The 14th century saw considerable development of the new weapons in France and in Western Europe in general, especially with the outbreak of the Hundred Years' War (1337–1453).

Cannons were soon used at sea, with ships being used as a firing platform. Small guns projecting quarrels or lead pellets were used at the 1340 Battle of Sluys, and in the French defence of Tournai in August 1340.

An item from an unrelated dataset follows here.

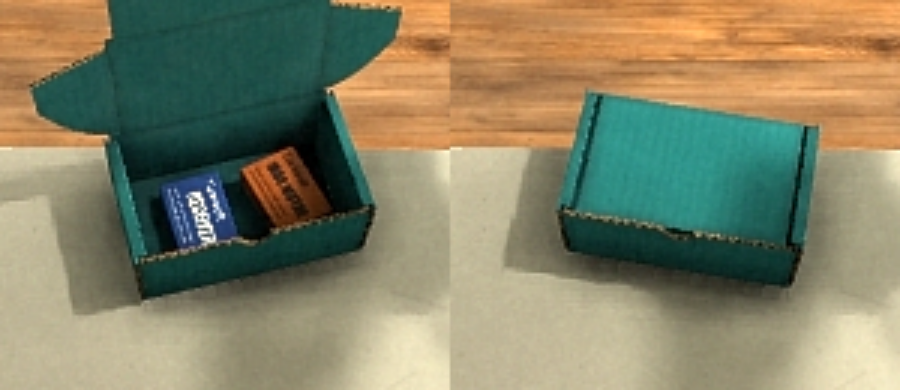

Edward III used similar weapons at the Battle of Crécy in 1346, and in the Siege of Calais in 1347. "Ribaldis" were first mentioned in the English Privy Wardrobe accounts during preparations for the Battle of Crécy between 1345 and 1346.

Cannons evolved considerably towards the end of the century with the collapse of the Treaty of Brétigny and the resumption of the war in 1369. Until 1370, cannons were essentially small weapons of 10 to 20 kg (20 to 40 lbs), made of brass or copper. After that point, larger guns appeared, made of wrought iron or cast iron. During the 1375 siege of Saint-Sauveur-le-Vicomte, French troops successfully breached the walls of the fortress with guns weighing over 1 ton, and firing 50 kg stone balls. The English trailed behind French developments in the area and only had a few such weapons before 1400.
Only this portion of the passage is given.